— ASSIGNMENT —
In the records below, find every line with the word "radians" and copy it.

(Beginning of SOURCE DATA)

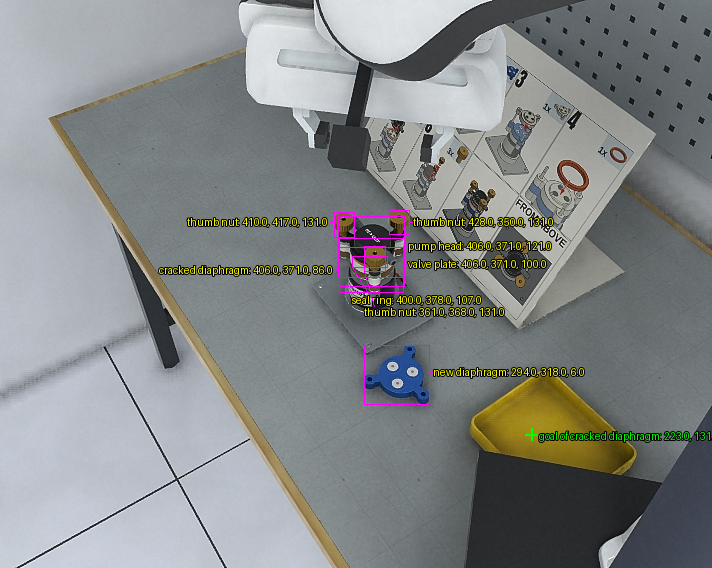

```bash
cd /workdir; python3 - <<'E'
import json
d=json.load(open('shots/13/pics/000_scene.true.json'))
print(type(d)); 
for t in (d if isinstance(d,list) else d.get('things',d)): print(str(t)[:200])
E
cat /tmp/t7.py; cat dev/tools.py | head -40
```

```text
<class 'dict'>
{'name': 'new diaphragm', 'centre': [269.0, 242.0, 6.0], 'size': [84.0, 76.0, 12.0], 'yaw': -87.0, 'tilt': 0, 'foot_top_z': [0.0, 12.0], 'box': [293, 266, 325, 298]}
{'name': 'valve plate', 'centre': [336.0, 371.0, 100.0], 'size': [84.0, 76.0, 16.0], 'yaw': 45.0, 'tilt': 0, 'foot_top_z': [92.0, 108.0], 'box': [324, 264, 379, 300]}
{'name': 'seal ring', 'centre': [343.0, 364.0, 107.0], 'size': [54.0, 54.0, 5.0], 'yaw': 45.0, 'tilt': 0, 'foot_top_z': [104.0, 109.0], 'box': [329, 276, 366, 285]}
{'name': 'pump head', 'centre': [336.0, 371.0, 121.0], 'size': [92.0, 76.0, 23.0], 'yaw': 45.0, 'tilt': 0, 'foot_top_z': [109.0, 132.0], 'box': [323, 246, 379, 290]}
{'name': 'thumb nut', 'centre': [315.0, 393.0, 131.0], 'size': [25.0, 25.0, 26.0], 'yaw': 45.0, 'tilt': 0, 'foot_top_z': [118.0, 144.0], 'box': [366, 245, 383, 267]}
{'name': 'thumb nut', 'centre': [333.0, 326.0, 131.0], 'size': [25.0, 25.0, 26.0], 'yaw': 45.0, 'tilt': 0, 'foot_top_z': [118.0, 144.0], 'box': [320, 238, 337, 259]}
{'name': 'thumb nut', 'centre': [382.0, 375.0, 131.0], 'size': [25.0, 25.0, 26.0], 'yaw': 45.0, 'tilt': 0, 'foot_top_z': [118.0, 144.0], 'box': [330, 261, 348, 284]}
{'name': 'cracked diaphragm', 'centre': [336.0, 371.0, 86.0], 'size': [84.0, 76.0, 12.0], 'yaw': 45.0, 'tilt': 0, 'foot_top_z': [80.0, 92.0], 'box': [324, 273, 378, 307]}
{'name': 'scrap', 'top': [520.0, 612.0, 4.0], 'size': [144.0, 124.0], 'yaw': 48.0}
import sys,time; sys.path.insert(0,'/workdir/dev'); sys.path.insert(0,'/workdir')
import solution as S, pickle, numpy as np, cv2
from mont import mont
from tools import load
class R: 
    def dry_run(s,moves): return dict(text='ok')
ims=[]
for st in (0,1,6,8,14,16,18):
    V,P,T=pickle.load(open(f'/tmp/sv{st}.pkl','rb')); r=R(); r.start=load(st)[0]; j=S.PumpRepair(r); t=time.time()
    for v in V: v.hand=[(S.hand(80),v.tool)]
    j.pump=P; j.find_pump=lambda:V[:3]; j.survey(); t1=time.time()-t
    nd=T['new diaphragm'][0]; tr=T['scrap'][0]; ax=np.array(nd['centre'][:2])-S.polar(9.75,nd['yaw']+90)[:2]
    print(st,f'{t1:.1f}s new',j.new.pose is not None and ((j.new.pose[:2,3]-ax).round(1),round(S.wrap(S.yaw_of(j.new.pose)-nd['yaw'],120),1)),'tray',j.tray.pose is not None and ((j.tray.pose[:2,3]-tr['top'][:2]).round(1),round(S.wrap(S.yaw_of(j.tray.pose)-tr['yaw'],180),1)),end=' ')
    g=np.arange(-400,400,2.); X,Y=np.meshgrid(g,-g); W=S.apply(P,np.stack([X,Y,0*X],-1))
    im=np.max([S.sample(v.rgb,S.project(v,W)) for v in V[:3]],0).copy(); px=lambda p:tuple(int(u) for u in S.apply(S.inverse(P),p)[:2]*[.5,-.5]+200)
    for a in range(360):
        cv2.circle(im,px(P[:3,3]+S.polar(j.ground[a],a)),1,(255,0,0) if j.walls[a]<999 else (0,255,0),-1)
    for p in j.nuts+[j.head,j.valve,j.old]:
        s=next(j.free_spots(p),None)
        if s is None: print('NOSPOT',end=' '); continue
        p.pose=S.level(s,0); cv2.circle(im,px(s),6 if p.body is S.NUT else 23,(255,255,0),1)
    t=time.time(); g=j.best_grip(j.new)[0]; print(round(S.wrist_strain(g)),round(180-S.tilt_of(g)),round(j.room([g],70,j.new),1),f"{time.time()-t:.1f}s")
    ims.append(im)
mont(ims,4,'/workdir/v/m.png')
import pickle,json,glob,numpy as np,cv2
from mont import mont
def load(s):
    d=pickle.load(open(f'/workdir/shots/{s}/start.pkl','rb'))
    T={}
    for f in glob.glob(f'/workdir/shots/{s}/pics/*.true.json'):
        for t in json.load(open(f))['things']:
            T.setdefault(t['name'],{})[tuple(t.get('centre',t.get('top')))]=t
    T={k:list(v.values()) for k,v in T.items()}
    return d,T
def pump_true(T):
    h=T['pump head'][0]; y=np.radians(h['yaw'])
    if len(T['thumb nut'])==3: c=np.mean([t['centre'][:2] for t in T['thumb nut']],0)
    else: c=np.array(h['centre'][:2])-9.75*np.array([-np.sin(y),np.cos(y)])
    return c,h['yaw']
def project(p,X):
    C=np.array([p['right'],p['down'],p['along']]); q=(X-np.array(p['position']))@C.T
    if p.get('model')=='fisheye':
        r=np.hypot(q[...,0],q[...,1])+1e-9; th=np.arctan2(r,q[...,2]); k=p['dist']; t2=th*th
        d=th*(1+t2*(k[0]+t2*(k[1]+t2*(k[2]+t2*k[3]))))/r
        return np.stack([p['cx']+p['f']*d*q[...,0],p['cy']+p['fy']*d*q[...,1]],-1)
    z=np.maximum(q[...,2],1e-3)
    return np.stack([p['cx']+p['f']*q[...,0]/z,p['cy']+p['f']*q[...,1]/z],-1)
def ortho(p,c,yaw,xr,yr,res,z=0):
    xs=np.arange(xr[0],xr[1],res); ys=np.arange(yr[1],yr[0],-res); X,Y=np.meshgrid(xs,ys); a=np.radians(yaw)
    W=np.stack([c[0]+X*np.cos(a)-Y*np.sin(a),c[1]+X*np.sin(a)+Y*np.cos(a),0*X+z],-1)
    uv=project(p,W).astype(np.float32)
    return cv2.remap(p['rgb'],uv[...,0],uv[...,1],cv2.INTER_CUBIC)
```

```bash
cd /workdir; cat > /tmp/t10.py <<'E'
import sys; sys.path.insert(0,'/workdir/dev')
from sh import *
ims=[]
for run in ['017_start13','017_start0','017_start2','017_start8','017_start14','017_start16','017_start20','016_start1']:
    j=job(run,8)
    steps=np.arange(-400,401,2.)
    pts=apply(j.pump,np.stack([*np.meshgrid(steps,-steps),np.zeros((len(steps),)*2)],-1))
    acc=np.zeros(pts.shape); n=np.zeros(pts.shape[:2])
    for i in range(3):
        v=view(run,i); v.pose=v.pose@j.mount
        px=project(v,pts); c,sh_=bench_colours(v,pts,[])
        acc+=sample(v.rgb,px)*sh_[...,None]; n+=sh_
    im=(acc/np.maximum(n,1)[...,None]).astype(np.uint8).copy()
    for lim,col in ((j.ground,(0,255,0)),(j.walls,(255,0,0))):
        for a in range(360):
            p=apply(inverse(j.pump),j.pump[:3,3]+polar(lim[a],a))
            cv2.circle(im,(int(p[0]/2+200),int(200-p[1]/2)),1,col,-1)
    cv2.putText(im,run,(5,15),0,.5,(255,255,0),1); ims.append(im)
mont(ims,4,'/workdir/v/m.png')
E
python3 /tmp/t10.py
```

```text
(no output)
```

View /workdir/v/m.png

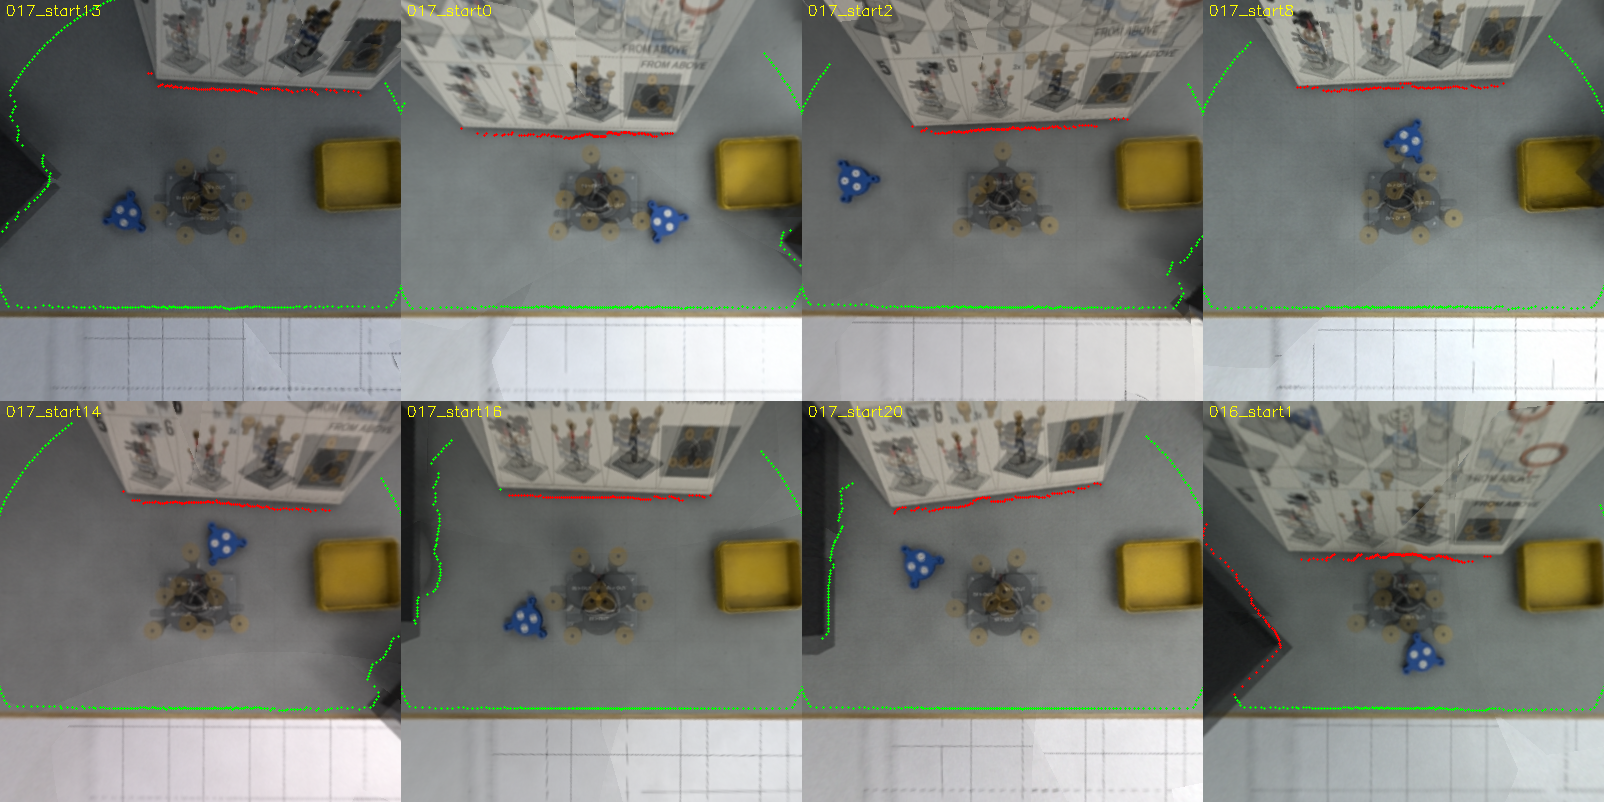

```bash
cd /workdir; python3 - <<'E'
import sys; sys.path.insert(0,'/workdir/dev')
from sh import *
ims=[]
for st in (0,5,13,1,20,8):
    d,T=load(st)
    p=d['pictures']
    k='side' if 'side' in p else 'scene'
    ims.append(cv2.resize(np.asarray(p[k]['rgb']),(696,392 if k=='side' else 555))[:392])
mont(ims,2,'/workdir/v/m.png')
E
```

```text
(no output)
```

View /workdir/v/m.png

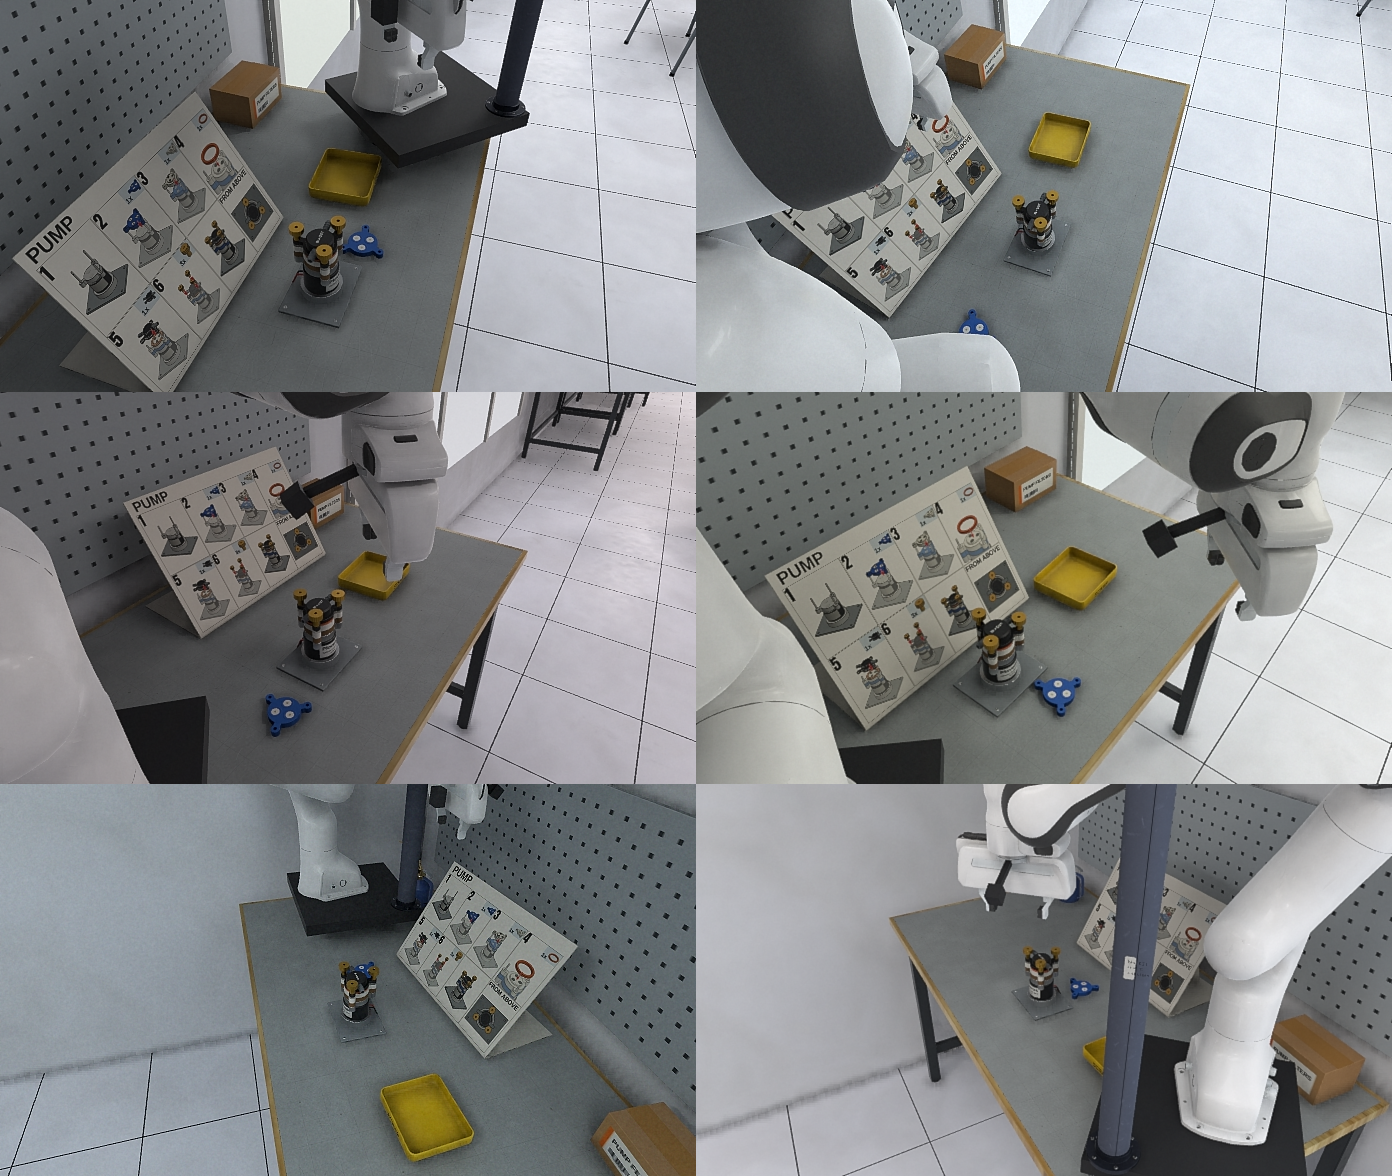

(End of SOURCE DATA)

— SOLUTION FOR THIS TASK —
    h=T['pump head'][0]; y=np.radians(h['yaw'])
    xs=np.arange(xr[0],xr[1],res); ys=np.arange(yr[1],yr[0],-res); X,Y=np.meshgrid(xs,ys); a=np.radians(yaw)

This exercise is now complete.